Like Magic Realist writers, Hamill presents unlikely events as perfectly ordinary, something to be expected. In "Novalis" for instance, the lives of two men seem entangled across time and space after a magician buying props for his act at a Times Square magic shop learns of the mysterious disappearance of his friend, an illusionist known as Novalis of Coney Island, who literally vanished during a performance some months before.
As the story progresses, a series of seemingly impossible correspondences between Novalis of Coney Island and his namesake, the famed German poet Novalis, confound reason, creating an echo-chamber effect not unlike the one in Forster's >A Passage to India that so disorients Miss Quested that she cannot distinguish reality from imagination. When are two people, living in different times and places, one person? The two men in Hamill's tale share a pseudonym and eerily similar life histories: the first love of each, for instance, died before she was seventeen, causing both men to enter a dark night of the soul. Each man died around the age of 29 and they both wrote poems to the night in the same style, expressing a yearning to expire into the darkness and join their departed loves, as if two men could not only speak with one voice, but live the same life.
Readers looking for conventional plot development alone will miss the radical subtexts of these stories. Hamill's art is one of implication. Unlike narratives that establish standard chronology and resolve loose ends, her tales start in medias res, incorporate time slips, synchronicities and unsettled endings that leave a perceptive reader delightfully puzzled and, on reflection, a bit enlightened. Like Salinger and Hemingway among prose writers, she has mastered the art of meaningful omission.
Themes of doubling and disappearance, mysticism and magic run through the tales, presented as deadpan reportage. "Novalis" is again a case in point. Like a dropped pebble, the name generates ripples and reverberations. A little research into the biography of the 18th-Century Novalis reveals that he admired Friedrich Schelling, a philosopher influenced by Goethe who in turn inspired the Romantic vision. Schelling's metaphysics focussed on mystical revelation as a means of knowing reality. Unlike Hegel, he did not believe that rational inquiry alone could reveal ultimate truths. Schelling called the Protestant Reformation "unfortunate" for its rejection of the mystical element in Christianity. He deplored the Reformation's dismissal of the miraculous nature of the Eucharist as the actual presence of Christ in the bread and wine in favor of a pallid interpretation of the sacrament as a mere conceptual reminder of the Incarnation. For Schelling, the Eucharist offered an opportunity to understand reality beyond anything logic and common sense could offer.

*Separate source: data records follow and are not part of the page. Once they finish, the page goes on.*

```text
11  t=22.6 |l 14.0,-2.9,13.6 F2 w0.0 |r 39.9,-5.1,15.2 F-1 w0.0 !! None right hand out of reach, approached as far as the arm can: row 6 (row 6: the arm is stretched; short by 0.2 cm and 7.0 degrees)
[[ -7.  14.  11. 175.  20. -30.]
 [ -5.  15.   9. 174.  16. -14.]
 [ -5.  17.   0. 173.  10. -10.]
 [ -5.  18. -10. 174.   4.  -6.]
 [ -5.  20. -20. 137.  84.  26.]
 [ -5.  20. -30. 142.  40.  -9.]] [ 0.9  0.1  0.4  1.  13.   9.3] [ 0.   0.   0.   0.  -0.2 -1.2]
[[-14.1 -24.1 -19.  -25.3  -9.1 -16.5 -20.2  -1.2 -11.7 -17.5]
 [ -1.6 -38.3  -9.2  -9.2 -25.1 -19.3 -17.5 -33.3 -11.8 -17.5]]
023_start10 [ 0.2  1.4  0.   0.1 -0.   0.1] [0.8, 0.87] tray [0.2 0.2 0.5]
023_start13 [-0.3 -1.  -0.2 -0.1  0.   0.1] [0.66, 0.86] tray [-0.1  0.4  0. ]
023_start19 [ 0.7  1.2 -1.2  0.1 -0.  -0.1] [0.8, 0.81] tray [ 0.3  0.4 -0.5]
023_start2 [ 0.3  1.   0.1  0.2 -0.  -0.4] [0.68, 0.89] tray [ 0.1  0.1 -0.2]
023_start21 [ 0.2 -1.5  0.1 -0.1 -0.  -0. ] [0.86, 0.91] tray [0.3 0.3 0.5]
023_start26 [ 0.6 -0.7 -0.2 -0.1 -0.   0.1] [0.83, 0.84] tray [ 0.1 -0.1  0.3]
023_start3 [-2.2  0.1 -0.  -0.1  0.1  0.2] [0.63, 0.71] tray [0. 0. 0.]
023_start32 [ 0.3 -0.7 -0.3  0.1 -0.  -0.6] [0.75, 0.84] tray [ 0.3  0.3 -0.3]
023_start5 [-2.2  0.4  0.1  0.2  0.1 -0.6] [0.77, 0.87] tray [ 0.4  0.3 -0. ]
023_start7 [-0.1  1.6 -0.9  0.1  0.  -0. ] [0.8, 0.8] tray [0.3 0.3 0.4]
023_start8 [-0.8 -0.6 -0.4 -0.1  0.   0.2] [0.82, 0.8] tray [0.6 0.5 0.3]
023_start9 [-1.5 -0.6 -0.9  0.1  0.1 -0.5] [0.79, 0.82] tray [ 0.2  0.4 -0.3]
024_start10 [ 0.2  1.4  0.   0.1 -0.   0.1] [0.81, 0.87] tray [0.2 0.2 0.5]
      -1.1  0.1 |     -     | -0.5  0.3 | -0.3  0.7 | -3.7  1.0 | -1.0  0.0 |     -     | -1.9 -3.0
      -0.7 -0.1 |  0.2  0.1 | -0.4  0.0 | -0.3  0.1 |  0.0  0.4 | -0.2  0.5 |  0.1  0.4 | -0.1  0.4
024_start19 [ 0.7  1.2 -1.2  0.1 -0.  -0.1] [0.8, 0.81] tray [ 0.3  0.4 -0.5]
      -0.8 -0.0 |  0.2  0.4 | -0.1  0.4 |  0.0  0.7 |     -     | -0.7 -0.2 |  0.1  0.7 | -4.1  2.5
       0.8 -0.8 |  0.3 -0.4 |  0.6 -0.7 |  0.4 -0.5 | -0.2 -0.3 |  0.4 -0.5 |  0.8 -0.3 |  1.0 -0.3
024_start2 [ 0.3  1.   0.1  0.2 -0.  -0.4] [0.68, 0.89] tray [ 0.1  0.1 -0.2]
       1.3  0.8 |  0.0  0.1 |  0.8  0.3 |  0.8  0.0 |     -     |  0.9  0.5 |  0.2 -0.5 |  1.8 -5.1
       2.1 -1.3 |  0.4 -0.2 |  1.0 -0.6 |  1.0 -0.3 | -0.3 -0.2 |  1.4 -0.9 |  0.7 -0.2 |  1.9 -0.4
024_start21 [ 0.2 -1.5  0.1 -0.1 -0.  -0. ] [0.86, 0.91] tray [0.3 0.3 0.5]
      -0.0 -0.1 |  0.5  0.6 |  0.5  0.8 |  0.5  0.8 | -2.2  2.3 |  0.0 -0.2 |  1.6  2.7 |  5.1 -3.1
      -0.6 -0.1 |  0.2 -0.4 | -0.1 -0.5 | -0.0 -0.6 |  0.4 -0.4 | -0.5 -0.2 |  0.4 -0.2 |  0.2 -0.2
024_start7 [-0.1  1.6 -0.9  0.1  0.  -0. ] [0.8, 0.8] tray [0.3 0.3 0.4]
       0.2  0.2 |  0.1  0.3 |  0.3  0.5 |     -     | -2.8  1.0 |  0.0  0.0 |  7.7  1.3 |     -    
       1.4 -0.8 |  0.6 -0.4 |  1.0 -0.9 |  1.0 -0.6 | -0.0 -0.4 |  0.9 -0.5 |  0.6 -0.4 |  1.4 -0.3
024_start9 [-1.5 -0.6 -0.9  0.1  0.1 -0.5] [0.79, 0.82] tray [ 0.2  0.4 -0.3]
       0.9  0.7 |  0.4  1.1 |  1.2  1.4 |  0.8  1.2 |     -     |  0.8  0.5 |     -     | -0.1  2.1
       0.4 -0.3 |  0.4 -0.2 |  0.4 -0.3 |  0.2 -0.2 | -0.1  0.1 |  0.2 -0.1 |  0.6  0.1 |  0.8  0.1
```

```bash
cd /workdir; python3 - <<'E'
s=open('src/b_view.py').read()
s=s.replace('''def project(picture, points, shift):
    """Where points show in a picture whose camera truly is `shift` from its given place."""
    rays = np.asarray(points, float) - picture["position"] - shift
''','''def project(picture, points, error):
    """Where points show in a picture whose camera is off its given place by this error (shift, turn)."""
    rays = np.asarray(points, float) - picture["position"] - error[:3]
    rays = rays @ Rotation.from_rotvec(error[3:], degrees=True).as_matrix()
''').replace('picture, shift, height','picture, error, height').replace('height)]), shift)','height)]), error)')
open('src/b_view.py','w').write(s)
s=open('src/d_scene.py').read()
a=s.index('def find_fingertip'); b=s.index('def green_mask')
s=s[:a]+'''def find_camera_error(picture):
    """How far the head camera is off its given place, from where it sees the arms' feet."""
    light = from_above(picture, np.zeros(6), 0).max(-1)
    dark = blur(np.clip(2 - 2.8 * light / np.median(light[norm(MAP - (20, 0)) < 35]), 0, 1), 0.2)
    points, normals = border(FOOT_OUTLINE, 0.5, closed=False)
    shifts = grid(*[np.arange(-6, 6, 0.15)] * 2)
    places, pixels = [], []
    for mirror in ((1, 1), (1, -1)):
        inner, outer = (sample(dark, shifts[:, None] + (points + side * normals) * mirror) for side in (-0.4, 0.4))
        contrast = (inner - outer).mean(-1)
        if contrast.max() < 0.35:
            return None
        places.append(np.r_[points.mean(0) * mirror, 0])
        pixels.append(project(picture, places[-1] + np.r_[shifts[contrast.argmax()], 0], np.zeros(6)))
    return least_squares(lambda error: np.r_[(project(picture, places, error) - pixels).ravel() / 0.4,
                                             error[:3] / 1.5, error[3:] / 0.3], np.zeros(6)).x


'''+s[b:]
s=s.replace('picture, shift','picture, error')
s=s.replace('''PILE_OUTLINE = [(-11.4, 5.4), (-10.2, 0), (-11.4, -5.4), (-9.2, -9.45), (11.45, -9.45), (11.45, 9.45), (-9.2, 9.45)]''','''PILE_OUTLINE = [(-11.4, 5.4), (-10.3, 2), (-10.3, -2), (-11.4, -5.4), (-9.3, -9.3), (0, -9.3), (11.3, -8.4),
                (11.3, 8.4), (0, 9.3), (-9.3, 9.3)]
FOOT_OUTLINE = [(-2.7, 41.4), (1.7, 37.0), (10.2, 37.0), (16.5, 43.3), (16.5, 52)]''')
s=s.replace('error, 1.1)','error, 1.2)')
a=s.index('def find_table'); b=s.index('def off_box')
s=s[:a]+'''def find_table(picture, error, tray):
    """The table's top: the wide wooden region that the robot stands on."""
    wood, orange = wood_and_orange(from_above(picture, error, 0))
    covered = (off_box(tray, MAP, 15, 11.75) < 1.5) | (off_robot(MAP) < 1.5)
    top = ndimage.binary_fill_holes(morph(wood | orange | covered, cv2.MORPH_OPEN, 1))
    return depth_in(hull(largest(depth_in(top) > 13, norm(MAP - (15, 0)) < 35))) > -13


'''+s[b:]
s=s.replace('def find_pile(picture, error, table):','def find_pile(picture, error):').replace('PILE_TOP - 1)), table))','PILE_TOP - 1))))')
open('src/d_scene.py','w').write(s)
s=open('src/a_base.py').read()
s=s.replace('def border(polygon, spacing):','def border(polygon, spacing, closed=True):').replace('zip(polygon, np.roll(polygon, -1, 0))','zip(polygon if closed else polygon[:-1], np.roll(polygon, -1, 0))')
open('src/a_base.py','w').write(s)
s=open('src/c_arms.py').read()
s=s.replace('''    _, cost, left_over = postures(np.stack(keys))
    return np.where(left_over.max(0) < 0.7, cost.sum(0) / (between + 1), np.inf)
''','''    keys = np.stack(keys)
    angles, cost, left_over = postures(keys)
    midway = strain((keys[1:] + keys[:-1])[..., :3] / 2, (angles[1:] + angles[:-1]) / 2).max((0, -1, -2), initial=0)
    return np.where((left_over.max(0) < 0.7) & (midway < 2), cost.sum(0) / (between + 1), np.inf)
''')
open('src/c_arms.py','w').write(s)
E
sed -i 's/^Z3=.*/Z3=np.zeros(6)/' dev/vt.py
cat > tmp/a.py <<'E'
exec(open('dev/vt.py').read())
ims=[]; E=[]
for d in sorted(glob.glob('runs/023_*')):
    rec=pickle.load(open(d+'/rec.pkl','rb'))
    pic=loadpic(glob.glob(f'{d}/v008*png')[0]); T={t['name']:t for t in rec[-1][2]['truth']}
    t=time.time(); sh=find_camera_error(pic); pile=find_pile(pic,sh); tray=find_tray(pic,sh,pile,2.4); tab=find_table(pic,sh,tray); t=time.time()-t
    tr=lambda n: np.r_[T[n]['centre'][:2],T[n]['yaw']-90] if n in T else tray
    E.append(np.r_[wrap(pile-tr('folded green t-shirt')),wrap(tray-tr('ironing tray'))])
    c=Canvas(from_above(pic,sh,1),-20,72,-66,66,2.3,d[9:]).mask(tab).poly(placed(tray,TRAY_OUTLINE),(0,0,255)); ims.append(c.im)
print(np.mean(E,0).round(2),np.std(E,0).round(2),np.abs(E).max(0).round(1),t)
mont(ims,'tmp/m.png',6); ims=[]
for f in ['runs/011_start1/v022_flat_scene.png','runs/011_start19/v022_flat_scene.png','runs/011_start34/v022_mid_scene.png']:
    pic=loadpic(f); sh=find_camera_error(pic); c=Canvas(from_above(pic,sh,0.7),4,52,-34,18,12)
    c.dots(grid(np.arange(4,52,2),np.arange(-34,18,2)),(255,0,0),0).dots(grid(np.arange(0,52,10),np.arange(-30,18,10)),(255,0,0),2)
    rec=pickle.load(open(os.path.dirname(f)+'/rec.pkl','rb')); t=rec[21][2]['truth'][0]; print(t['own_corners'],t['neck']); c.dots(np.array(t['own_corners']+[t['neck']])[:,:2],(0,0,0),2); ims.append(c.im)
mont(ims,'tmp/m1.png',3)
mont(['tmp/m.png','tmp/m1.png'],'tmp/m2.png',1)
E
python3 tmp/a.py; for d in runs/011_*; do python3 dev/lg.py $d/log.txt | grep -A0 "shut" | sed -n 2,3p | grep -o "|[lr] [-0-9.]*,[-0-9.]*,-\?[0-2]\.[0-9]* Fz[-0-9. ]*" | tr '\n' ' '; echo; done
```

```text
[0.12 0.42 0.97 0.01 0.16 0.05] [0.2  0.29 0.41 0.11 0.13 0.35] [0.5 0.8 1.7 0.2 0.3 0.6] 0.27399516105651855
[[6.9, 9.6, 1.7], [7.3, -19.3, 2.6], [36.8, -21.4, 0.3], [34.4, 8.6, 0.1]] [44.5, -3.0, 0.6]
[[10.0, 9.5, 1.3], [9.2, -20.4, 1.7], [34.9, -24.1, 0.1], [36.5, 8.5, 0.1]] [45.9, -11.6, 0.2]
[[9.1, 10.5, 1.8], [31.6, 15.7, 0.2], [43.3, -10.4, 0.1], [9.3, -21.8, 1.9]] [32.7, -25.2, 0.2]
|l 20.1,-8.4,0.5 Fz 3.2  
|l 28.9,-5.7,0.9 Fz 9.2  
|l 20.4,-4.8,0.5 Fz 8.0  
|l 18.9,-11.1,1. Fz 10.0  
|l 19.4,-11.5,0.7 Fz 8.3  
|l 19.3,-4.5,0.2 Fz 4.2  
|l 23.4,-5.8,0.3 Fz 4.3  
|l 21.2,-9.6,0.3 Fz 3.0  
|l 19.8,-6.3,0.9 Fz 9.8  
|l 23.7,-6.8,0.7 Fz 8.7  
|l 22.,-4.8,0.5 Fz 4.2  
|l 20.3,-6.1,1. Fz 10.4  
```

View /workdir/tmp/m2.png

In flagrant contradiction of Enlightenment rationalism, Schelling valorized the intuitive knowledge of truths that logic and linear thought cannot comprehend. Schelling's work impressed the English Romantic poet Samuel Taylor Coleridge, who included many of his principles in the Biographia Literaria, where he distinguishes Imagination, which comprises transcendent vision, from the lesser faculty of Fancy, which does not. As Nicholas Kalmi notes in his recent book The Geneology of the Romantic Symbol, numinous images in the poetry of Blake, Keats, Shelley and other Romantic poets stand in opposition to the dualism inherent in Western metaphysics since Plato, uniting opposites in a synthetic elan. In Ode to a Nightingale, for example, the narrator is transported by the sound of a bird's song to a non-dualistic understanding of reality beyond the distinction of self and other, spirit and nature, past and present, here and there.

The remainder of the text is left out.